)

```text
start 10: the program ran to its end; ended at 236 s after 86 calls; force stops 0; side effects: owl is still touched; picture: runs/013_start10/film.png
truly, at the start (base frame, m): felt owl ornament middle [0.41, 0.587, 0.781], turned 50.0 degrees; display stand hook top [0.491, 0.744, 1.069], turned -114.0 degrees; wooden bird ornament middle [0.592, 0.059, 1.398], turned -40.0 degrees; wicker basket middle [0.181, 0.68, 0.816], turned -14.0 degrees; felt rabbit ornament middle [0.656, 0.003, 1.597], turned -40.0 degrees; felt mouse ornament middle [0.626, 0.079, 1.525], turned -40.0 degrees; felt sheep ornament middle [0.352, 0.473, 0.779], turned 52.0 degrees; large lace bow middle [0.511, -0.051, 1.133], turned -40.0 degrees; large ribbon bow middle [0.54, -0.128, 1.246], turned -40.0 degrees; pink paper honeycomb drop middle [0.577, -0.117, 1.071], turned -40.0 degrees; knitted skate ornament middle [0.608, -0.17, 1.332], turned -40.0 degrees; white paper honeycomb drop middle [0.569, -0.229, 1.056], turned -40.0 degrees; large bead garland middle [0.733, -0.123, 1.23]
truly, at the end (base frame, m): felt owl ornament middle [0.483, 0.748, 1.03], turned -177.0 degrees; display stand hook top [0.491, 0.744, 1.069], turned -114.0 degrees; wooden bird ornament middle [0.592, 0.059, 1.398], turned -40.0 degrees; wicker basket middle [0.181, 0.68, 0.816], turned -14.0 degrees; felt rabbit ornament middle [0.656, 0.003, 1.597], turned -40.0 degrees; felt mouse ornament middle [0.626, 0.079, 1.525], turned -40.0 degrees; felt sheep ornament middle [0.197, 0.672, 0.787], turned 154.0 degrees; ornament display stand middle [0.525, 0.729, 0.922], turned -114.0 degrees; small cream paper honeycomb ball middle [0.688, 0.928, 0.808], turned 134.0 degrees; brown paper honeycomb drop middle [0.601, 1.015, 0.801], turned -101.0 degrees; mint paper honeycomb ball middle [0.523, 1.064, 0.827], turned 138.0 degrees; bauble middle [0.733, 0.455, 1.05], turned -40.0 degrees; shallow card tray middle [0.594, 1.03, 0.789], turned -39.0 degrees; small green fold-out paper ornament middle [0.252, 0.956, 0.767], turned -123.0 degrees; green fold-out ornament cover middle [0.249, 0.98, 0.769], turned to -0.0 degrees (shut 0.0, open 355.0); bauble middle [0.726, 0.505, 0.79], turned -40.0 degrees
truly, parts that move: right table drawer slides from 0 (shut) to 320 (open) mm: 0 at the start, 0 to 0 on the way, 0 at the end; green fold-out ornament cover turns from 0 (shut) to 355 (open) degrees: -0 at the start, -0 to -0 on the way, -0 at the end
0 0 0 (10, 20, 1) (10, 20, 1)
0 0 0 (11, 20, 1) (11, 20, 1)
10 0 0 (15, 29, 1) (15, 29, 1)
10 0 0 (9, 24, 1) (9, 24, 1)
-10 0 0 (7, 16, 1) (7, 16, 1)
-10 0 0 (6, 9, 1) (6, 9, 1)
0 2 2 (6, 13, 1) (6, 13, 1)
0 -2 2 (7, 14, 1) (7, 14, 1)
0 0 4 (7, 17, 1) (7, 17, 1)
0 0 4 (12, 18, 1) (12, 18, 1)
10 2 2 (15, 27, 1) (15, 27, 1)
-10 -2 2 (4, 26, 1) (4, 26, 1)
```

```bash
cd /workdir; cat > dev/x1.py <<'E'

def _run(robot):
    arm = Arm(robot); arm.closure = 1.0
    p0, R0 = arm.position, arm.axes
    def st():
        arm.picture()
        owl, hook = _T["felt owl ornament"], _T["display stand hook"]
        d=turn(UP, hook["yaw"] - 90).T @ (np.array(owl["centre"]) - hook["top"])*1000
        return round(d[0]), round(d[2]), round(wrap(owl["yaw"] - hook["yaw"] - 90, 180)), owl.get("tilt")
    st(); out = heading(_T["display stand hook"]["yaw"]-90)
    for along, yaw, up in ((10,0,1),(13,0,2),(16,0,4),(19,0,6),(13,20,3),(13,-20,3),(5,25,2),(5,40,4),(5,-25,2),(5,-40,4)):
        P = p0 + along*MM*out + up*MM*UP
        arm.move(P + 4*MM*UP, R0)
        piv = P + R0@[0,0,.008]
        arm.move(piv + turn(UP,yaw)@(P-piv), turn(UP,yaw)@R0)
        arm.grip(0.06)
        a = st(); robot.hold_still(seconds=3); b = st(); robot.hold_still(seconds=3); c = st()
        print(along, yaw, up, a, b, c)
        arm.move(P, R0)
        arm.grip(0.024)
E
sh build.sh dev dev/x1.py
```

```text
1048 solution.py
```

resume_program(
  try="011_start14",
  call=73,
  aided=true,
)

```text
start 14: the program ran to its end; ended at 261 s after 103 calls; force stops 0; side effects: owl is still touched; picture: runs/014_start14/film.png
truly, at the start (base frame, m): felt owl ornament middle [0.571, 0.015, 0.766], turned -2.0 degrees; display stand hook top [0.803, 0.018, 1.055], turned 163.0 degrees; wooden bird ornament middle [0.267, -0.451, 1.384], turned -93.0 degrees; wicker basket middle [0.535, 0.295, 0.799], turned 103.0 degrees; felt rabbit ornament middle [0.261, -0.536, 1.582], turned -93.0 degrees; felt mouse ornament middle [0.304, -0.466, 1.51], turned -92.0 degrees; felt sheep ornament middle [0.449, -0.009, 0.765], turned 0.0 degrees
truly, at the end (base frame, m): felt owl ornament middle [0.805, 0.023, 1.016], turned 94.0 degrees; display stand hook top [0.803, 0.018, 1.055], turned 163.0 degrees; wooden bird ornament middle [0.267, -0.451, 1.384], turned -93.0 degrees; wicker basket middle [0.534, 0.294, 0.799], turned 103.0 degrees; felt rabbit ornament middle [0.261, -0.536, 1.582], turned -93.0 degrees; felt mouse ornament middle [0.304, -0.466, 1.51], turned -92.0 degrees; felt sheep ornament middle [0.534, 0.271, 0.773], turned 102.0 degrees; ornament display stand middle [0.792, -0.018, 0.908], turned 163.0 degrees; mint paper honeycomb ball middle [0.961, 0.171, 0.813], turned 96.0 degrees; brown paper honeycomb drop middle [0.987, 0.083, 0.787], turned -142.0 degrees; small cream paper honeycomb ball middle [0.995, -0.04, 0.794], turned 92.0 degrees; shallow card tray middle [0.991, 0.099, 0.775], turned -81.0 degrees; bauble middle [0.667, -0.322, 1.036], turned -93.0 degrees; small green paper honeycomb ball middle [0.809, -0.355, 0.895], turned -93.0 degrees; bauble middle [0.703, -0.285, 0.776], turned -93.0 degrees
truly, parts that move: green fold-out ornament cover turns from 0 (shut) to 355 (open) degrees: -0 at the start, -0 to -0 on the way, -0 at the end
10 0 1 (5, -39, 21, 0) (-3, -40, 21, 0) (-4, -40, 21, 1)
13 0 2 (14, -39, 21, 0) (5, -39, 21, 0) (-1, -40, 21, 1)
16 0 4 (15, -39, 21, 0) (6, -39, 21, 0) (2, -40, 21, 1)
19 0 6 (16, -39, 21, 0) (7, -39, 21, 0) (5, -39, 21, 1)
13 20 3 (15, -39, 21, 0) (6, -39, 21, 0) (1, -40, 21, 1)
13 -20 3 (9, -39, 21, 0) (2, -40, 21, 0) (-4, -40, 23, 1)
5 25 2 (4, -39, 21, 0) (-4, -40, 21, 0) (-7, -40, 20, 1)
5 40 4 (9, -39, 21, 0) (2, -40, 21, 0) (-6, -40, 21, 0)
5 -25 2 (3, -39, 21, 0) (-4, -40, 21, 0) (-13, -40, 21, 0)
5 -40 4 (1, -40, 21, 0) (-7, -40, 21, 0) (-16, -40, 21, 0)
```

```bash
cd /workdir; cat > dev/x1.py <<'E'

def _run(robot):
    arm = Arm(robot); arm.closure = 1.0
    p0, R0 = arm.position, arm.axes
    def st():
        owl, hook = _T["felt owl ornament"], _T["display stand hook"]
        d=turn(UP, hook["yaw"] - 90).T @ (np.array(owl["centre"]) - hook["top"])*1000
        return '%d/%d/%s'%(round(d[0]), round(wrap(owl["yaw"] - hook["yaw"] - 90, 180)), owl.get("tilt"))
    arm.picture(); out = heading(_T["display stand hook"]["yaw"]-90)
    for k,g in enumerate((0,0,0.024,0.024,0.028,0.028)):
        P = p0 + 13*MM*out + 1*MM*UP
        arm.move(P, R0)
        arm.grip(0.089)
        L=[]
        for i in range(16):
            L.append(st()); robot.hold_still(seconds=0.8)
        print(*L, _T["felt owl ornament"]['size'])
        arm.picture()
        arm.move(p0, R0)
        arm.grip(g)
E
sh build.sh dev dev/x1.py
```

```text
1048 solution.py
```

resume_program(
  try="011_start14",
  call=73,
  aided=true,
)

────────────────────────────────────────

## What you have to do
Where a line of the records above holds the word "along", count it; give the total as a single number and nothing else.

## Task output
3